How to Make a Berry Fruit Wine from Raspberries, Currants or Other Fruit
How to Make a Lightly-sweet Berry Wine from Your Garden's Pickings
This recipe for a combination black raspberry / red currant wine is one of our favorites. It has a nice, bright, summer flavor, with sparky acids from the currants brightening up the wine's sweetness. It has a gorgeous, almost fluorescent red color from the currants. You can substitute almost any small edible berries and achieve a similarly pleasant wine.
The first time I made this recipe, I made only one gallon and, because of a spectacular equipment failure, ended up with only one precious litre. But with the instructions below, your first efforts are likely to be wildly successful.
Here are the basic ingredients to make three gallons:
Red Currants - 9 pounds (half fresh from the garden, and half frozen from last summer)
Black Raspberries - 4.5 pounds (six 12-ounce frozen packages from Trader Joe's)
White Sugar - 7.5 pounds
Filtered water - 2 gallons to start, additional to top off
Dry Pectic Enzyme - 1.5 teaspoons
RC-212 Yeast - 5 grams (Cote des Blancs yeast would also work well)

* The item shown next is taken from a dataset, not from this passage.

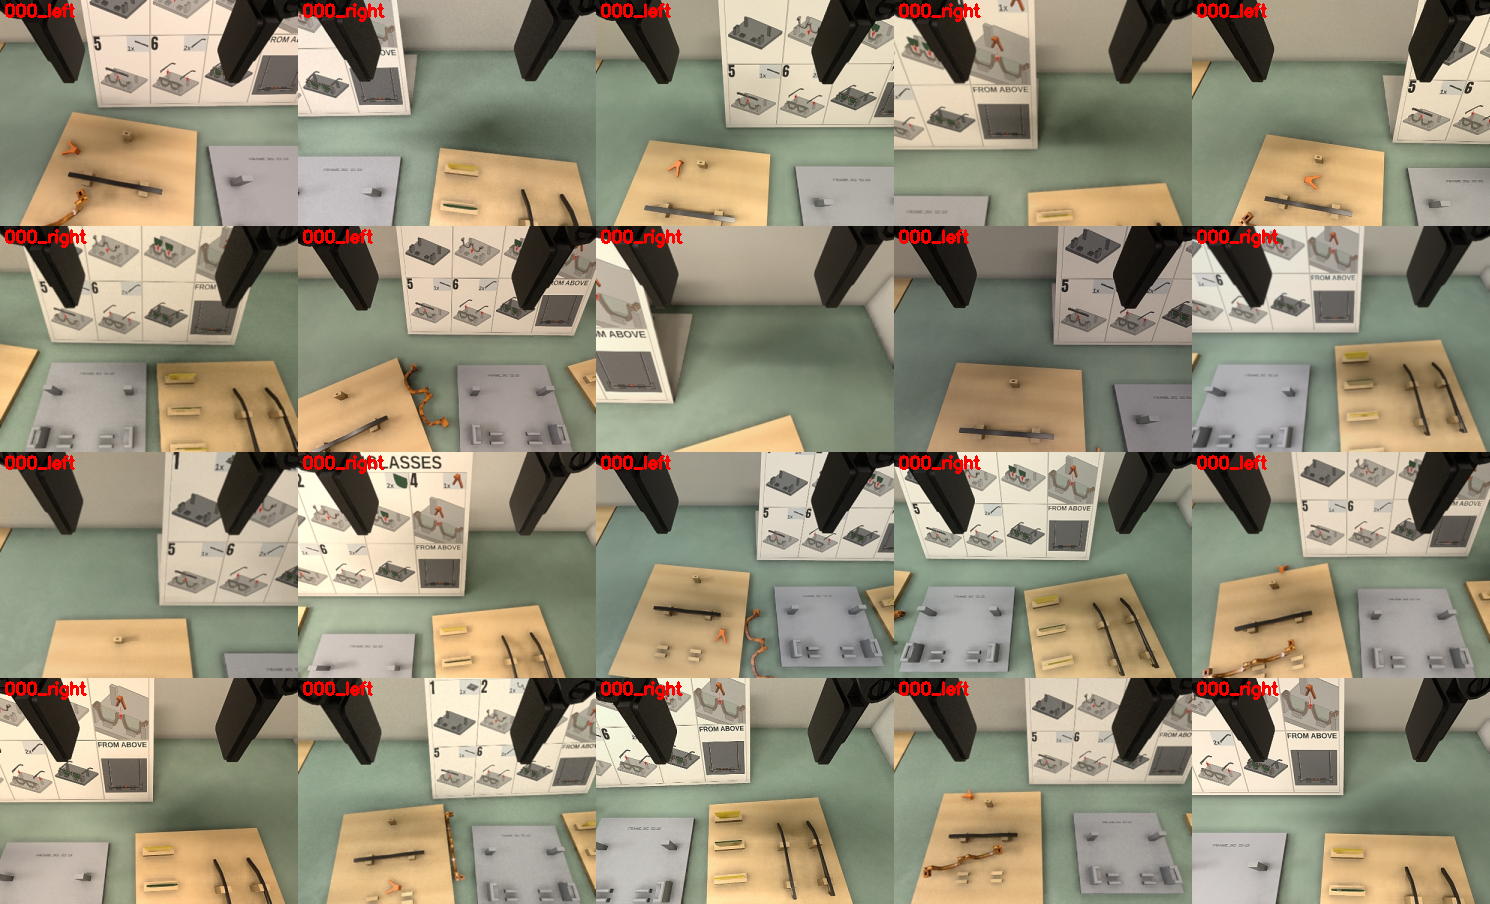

Go-Ferm (yeast starter) - 1 teaspoon, added to 2 ounces of filtered water
Fermaid-K (yeast nutrient) - 1 teaspoon a day after fermentation begins; 1 more teaspoon after two more days
Potassium Metasulphite - .25 teaspoon each, for 2 doses
Here is the equipment you'll need:
5- or 6-gallon plastic bucket
2-gallon or larger soup bucket (for heating water)
3-gallon glass carboy
Airlock (for carboy)
Paddle (for stirring must in bucket)
Strainer
Here's the process: Thaw the red currants and black raspberries, mash them well and add them to your 5- or 6-gallon plastic bucket. Stir in the sugar. Heat the 2 gallons of water to a boil. Dump the boiling water directly into the bucket with the berries and sugar. Stir vigorously. The boiling water will help sanitize your berries and sugar.
When this concoction cools towards room temperature, stir in the pectic enzyme.
Separately, mix the Go-Ferm with 2 ounces of filtered water at room temperature. Stir well. Add the yeast and stir lightly. Let that sit for 15-20 minutes to reconstitute the yeast.
Add the reconstituted yeast to the bucket of berry must by pouring it lightly into the bucket. Don't stir. Fermentation should pick up over the next 24 hours.
Once fermentation has gotten quite active, stir in 1 teaspoon of Fermaid-K.
At least once each day, stir the fermenting must and push the berries and stems back down into the juice with your paddle.
After two more days, stir in 1 additional teaspoon of Fermaid-K.
When another day or two has passed, strain the berries out of your pail, squeezing any remaining juice from their pulp before discarding. Pour all of the remaining juice into your three-gallon glass carboy. Top off with filtered water and add an airlock. Your wine is likely to keep fermenting for awhile.
After a month in the carboy, pour or rack the clear wine into a clean carboy with .25 teaspoon of potassium metasulphite.
Let the wine age for one or more months according to your preference. Rack with an additional .25 teaspoon potassium metasulphite. Then bottle.
This will be a lightly sweet, bright and slightly acidic treat. Enjoy slightly chilled.